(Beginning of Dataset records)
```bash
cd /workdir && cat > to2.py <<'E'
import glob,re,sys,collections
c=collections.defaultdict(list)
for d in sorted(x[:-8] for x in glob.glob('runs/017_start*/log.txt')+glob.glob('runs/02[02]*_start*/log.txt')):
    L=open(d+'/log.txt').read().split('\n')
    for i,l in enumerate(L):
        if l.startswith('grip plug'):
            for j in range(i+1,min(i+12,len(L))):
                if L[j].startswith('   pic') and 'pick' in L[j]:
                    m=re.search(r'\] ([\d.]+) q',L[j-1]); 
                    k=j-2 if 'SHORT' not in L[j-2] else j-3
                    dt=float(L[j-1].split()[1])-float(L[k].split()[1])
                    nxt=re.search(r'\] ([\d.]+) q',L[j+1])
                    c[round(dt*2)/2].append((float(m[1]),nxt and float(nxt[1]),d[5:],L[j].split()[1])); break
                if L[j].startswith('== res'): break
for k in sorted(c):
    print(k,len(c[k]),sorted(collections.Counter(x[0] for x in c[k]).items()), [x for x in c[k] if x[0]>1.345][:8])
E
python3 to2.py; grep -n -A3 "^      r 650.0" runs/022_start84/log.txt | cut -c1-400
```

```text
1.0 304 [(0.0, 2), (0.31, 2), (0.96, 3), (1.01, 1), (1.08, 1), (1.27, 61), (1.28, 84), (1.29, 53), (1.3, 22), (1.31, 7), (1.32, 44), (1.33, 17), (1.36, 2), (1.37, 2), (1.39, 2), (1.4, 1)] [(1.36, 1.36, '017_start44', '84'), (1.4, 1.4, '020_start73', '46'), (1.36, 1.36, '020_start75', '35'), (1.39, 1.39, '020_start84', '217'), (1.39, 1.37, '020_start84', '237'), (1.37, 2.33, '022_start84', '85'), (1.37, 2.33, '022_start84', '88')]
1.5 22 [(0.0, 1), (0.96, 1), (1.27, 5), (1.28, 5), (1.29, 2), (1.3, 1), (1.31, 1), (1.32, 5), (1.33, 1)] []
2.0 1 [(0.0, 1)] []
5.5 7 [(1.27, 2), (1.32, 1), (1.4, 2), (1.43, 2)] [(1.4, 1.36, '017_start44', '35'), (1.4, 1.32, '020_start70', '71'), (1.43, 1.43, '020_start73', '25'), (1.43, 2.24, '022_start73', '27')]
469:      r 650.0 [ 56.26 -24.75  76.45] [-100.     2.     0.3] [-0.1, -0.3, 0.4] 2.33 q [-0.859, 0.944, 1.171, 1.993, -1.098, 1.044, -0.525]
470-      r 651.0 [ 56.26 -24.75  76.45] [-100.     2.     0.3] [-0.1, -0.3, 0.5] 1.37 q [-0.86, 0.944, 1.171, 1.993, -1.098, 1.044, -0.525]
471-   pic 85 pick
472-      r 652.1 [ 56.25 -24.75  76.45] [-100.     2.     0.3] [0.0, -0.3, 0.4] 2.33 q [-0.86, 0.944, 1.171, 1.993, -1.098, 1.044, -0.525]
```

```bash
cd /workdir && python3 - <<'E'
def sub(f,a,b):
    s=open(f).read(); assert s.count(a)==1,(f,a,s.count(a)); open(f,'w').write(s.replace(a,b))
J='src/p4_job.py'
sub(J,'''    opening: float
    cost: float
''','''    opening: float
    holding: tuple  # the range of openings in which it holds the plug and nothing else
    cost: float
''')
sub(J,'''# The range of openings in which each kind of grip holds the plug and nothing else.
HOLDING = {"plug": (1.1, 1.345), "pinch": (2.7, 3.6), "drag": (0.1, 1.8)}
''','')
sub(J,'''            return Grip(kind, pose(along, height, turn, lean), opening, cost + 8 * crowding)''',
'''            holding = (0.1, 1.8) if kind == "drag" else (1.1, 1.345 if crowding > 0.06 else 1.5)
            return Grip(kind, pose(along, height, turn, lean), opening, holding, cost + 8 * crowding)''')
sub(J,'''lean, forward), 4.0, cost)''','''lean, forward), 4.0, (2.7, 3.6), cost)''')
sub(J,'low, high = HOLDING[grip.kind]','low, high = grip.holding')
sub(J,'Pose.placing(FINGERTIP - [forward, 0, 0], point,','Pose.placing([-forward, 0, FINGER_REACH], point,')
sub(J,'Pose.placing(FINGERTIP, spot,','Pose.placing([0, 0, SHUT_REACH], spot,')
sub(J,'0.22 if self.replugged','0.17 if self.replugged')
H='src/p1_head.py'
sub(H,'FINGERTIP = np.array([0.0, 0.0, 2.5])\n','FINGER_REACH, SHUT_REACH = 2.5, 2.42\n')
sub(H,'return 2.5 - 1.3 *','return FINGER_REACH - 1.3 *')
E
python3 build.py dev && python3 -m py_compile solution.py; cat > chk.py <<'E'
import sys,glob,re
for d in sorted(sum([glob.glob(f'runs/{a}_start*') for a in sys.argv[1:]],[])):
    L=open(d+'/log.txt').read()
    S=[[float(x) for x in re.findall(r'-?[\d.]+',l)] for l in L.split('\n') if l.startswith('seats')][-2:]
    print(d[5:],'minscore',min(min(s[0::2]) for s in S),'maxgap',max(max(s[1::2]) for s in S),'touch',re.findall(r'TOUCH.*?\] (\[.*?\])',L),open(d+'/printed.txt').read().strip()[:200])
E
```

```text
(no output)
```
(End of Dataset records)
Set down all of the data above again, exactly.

```bash
cd /workdir && cat > to2.py <<'E'
import glob,re,sys,collections
c=collections.defaultdict(list)
for d in sorted(x[:-8] for x in glob.glob('runs/017_start*/log.txt')+glob.glob('runs/02[02]*_start*/log.txt')):
    L=open(d+'/log.txt').read().split('\n')
    for i,l in enumerate(L):
        if l.startswith('grip plug'):
            for j in range(i+1,min(i+12,len(L))):
                if L[j].startswith('   pic') and 'pick' in L[j]:
                    m=re.search(r'\] ([\d.]+) q',L[j-1]); 
                    k=j-2 if 'SHORT' not in L[j-2] else j-3
                    dt=float(L[j-1].split()[1])-float(L[k].split()[1])
                    nxt=re.search(r'\] ([\d.]+) q',L[j+1])
                    c[round(dt*2)/2].append((float(m[1]),nxt and float(nxt[1]),d[5:],L[j].split()[1])); break
                if L[j].startswith('== res'): break
for k in sorted(c):
    print(k,len(c[k]),sorted(collections.Counter(x[0] for x in c[k]).items()), [x for x in c[k] if x[0]>1.345][:8])
E
python3 to2.py; grep -n -A3 "^      r 650.0" runs/022_start84/log.txt | cut -c1-400
```

```text
1.0 304 [(0.0, 2), (0.31, 2), (0.96, 3), (1.01, 1), (1.08, 1), (1.27, 61), (1.28, 84), (1.29, 53), (1.3, 22), (1.31, 7), (1.32, 44), (1.33, 17), (1.36, 2), (1.37, 2), (1.39, 2), (1.4, 1)] [(1.36, 1.36, '017_start44', '84'), (1.4, 1.4, '020_start73', '46'), (1.36, 1.36, '020_start75', '35'), (1.39, 1.39, '020_start84', '217'), (1.39, 1.37, '020_start84', '237'), (1.37, 2.33, '022_start84', '85'), (1.37, 2.33, '022_start84', '88')]
1.5 22 [(0.0, 1), (0.96, 1), (1.27, 5), (1.28, 5), (1.29, 2), (1.3, 1), (1.31, 1), (1.32, 5), (1.33, 1)] []
2.0 1 [(0.0, 1)] []
5.5 7 [(1.27, 2), (1.32, 1), (1.4, 2), (1.43, 2)] [(1.4, 1.36, '017_start44', '35'), (1.4, 1.32, '020_start70', '71'), (1.43, 1.43, '020_start73', '25'), (1.43, 2.24, '022_start73', '27')]
469:      r 650.0 [ 56.26 -24.75  76.45] [-100.     2.     0.3] [-0.1, -0.3, 0.4] 2.33 q [-0.859, 0.944, 1.171, 1.993, -1.098, 1.044, -0.525]
470-      r 651.0 [ 56.26 -24.75  76.45] [-100.     2.     0.3] [-0.1, -0.3, 0.5] 1.37 q [-0.86, 0.944, 1.171, 1.993, -1.098, 1.044, -0.525]
471-   pic 85 pick
472-      r 652.1 [ 56.25 -24.75  76.45] [-100.     2.     0.3] [0.0, -0.3, 0.4] 2.33 q [-0.86, 0.944, 1.171, 1.993, -1.098, 1.044, -0.525]
```

```bash
cd /workdir && python3 - <<'E'
def sub(f,a,b):
    s=open(f).read(); assert s.count(a)==1,(f,a,s.count(a)); open(f,'w').write(s.replace(a,b))
J='src/p4_job.py'
sub(J,'''    opening: float
    cost: float
''','''    opening: float
    holding: tuple  # the range of openings in which it holds the plug and nothing else
    cost: float
''')
sub(J,'''# The range of openings in which each kind of grip holds the plug and nothing else.
HOLDING = {"plug": (1.1, 1.345), "pinch": (2.7, 3.6), "drag": (0.1, 1.8)}
''','')
sub(J,'''            return Grip(kind, pose(along, height, turn, lean), opening, cost + 8 * crowding)''',
'''            holding = (0.1, 1.8) if kind == "drag" else (1.1, 1.345 if crowding > 0.06 else 1.5)
            return Grip(kind, pose(along, height, turn, lean), opening, holding, cost + 8 * crowding)''')
sub(J,'''lean, forward), 4.0, cost)''','''lean, forward), 4.0, (2.7, 3.6), cost)''')
sub(J,'low, high = HOLDING[grip.kind]','low, high = grip.holding')
sub(J,'Pose.placing(FINGERTIP - [forward, 0, 0], point,','Pose.placing([-forward, 0, FINGER_REACH], point,')
sub(J,'Pose.placing(FINGERTIP, spot,','Pose.placing([0, 0, SHUT_REACH], spot,')
sub(J,'0.22 if self.replugged','0.17 if self.replugged')
H='src/p1_head.py'
sub(H,'FINGERTIP = np.array([0.0, 0.0, 2.5])\n','FINGER_REACH, SHUT_REACH = 2.5, 2.42\n')
sub(H,'return 2.5 - 1.3 *','return FINGER_REACH - 1.3 *')
E
python3 build.py dev && python3 -m py_compile solution.py; cat > chk.py <<'E'
import sys,glob,re
for d in sorted(sum([glob.glob(f'runs/{a}_start*') for a in sys.argv[1:]],[])):
    L=open(d+'/log.txt').read()
    S=[[float(x) for x in re.findall(r'-?[\d.]+',l)] for l in L.split('\n') if l.startswith('seats')][-2:]
    print(d[5:],'minscore',min(min(s[0::2]) for s in S),'maxgap',max(max(s[1::2]) for s in S),'touch',re.findall(r'TOUCH.*?\] (\[.*?\])',L),open(d+'/printed.txt').read().strip()[:200])
E
```

```text
(no output)
```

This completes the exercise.